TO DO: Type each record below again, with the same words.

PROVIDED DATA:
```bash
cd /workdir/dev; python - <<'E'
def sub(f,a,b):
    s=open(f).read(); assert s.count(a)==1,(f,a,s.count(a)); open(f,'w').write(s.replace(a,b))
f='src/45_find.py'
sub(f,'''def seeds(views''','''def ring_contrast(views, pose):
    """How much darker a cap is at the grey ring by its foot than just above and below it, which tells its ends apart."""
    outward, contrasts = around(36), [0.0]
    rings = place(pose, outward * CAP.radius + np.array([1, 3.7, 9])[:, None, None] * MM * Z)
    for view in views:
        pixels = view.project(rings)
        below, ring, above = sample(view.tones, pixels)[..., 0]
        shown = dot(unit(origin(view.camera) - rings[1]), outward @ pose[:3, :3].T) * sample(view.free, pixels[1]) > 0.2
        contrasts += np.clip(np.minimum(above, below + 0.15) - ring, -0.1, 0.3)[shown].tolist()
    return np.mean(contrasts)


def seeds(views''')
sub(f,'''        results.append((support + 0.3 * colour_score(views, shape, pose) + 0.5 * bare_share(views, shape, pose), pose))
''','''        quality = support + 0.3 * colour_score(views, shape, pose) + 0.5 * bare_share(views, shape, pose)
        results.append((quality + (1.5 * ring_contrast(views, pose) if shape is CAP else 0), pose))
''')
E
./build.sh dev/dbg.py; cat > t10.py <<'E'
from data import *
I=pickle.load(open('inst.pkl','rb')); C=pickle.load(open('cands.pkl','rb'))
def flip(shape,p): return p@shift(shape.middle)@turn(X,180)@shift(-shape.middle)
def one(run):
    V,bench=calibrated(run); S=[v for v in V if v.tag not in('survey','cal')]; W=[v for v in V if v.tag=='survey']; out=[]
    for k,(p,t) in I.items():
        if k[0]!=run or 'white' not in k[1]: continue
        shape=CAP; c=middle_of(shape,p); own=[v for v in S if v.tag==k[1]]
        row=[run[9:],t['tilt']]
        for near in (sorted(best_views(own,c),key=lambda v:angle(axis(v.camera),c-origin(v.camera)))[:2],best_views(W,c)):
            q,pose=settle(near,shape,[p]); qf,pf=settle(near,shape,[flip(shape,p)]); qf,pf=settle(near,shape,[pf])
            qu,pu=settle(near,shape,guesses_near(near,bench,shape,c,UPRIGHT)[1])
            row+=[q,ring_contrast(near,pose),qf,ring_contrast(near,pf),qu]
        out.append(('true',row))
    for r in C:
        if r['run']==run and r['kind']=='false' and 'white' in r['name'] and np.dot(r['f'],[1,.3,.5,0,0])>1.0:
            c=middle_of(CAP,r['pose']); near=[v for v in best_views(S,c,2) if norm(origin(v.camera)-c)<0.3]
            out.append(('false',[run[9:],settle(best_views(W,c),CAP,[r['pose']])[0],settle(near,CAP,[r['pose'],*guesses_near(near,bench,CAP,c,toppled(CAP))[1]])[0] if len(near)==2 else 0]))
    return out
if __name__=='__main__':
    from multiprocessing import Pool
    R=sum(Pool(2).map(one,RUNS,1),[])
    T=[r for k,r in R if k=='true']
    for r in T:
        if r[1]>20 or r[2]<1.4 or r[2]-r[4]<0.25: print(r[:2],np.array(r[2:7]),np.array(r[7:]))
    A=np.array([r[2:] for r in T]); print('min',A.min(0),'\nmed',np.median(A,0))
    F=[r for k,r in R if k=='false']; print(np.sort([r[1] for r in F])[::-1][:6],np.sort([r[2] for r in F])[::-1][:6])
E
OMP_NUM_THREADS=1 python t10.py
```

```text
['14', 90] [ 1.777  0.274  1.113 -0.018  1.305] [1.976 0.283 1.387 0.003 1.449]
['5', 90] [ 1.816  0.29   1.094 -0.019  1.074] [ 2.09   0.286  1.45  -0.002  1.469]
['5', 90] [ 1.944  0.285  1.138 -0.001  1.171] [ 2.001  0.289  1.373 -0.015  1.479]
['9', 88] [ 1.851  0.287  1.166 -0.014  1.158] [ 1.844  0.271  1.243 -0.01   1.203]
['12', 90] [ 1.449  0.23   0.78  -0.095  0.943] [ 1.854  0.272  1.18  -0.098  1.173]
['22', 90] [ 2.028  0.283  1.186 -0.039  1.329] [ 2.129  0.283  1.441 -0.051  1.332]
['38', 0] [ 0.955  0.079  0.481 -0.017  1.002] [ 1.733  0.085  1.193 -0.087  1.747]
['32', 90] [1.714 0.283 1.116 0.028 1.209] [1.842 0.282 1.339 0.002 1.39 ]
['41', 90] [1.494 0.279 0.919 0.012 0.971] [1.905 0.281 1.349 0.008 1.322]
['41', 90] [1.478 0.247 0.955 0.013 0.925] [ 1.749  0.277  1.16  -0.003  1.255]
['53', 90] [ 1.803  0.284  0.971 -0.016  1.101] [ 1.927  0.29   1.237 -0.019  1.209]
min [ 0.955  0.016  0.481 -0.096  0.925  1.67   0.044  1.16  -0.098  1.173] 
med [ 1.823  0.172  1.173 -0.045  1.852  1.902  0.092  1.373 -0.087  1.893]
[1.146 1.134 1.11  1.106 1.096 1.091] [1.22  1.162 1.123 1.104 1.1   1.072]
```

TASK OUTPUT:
```bash
cd /workdir/dev; python - <<'E'
def sub(f,a,b):
    s=open(f).read(); assert s.count(a)==1,(f,a,s.count(a)); open(f,'w').write(s.replace(a,b))
f='src/45_find.py'
sub(f,'''def seeds(views''','''def ring_contrast(views, pose):
    """How much darker a cap is at the grey ring by its foot than just above and below it, which tells its ends apart."""
    outward, contrasts = around(36), [0.0]
    rings = place(pose, outward * CAP.radius + np.array([1, 3.7, 9])[:, None, None] * MM * Z)
    for view in views:
        pixels = view.project(rings)
        below, ring, above = sample(view.tones, pixels)[..., 0]
        shown = dot(unit(origin(view.camera) - rings[1]), outward @ pose[:3, :3].T) * sample(view.free, pixels[1]) > 0.2
        contrasts += np.clip(np.minimum(above, below + 0.15) - ring, -0.1, 0.3)[shown].tolist()
    return np.mean(contrasts)


def seeds(views''')
sub(f,'''        results.append((support + 0.3 * colour_score(views, shape, pose) + 0.5 * bare_share(views, shape, pose), pose))
''','''        quality = support + 0.3 * colour_score(views, shape, pose) + 0.5 * bare_share(views, shape, pose)
        results.append((quality + (1.5 * ring_contrast(views, pose) if shape is CAP else 0), pose))
''')
E
./build.sh dev/dbg.py; cat > t10.py <<'E'
from data import *
I=pickle.load(open('inst.pkl','rb')); C=pickle.load(open('cands.pkl','rb'))
def flip(shape,p): return p@shift(shape.middle)@turn(X,180)@shift(-shape.middle)
def one(run):
    V,bench=calibrated(run); S=[v for v in V if v.tag not in('survey','cal')]; W=[v for v in V if v.tag=='survey']; out=[]
    for k,(p,t) in I.items():
        if k[0]!=run or 'white' not in k[1]: continue
        shape=CAP; c=middle_of(shape,p); own=[v for v in S if v.tag==k[1]]
        row=[run[9:],t['tilt']]
        for near in (sorted(best_views(own,c),key=lambda v:angle(axis(v.camera),c-origin(v.camera)))[:2],best_views(W,c)):
            q,pose=settle(near,shape,[p]); qf,pf=settle(near,shape,[flip(shape,p)]); qf,pf=settle(near,shape,[pf])
            qu,pu=settle(near,shape,guesses_near(near,bench,shape,c,UPRIGHT)[1])
            row+=[q,ring_contrast(near,pose),qf,ring_contrast(near,pf),qu]
        out.append(('true',row))
    for r in C:
        if r['run']==run and r['kind']=='false' and 'white' in r['name'] and np.dot(r['f'],[1,.3,.5,0,0])>1.0:
            c=middle_of(CAP,r['pose']); near=[v for v in best_views(S,c,2) if norm(origin(v.camera)-c)<0.3]
            out.append(('false',[run[9:],settle(best_views(W,c),CAP,[r['pose']])[0],settle(near,CAP,[r['pose'],*guesses_near(near,bench,CAP,c,toppled(CAP))[1]])[0] if len(near)==2 else 0]))
    return out
if __name__=='__main__':
    from multiprocessing import Pool
    R=sum(Pool(2).map(one,RUNS,1),[])
    T=[r for k,r in R if k=='true']
    for r in T:
        if r[1]>20 or r[2]<1.4 or r[2]-r[4]<0.25: print(r[:2],np.array(r[2:7]),np.array(r[7:]))
    A=np.array([r[2:] for r in T]); print('min',A.min(0),'\nmed',np.median(A,0))
    F=[r for k,r in R if k=='false']; print(np.sort([r[1] for r in F])[::-1][:6],np.sort([r[2] for r in F])[::-1][:6])
E
OMP_NUM_THREADS=1 python t10.py
```

```text
['14', 90] [ 1.777  0.274  1.113 -0.018  1.305] [1.976 0.283 1.387 0.003 1.449]
['5', 90] [ 1.816  0.29   1.094 -0.019  1.074] [ 2.09   0.286  1.45  -0.002  1.469]
['5', 90] [ 1.944  0.285  1.138 -0.001  1.171] [ 2.001  0.289  1.373 -0.015  1.479]
['9', 88] [ 1.851  0.287  1.166 -0.014  1.158] [ 1.844  0.271  1.243 -0.01   1.203]
['12', 90] [ 1.449  0.23   0.78  -0.095  0.943] [ 1.854  0.272  1.18  -0.098  1.173]
['22', 90] [ 2.028  0.283  1.186 -0.039  1.329] [ 2.129  0.283  1.441 -0.051  1.332]
['38', 0] [ 0.955  0.079  0.481 -0.017  1.002] [ 1.733  0.085  1.193 -0.087  1.747]
['32', 90] [1.714 0.283 1.116 0.028 1.209] [1.842 0.282 1.339 0.002 1.39 ]
['41', 90] [1.494 0.279 0.919 0.012 0.971] [1.905 0.281 1.349 0.008 1.322]
['41', 90] [1.478 0.247 0.955 0.013 0.925] [ 1.749  0.277  1.16  -0.003  1.255]
['53', 90] [ 1.803  0.284  0.971 -0.016  1.101] [ 1.927  0.29   1.237 -0.019  1.209]
min [ 0.955  0.016  0.481 -0.096  0.925  1.67   0.044  1.16  -0.098  1.173] 
med [ 1.823  0.172  1.173 -0.045  1.852  1.902  0.092  1.373 -0.087  1.893]
[1.146 1.134 1.11  1.106 1.096 1.091] [1.22  1.162 1.123 1.104 1.1   1.072]
```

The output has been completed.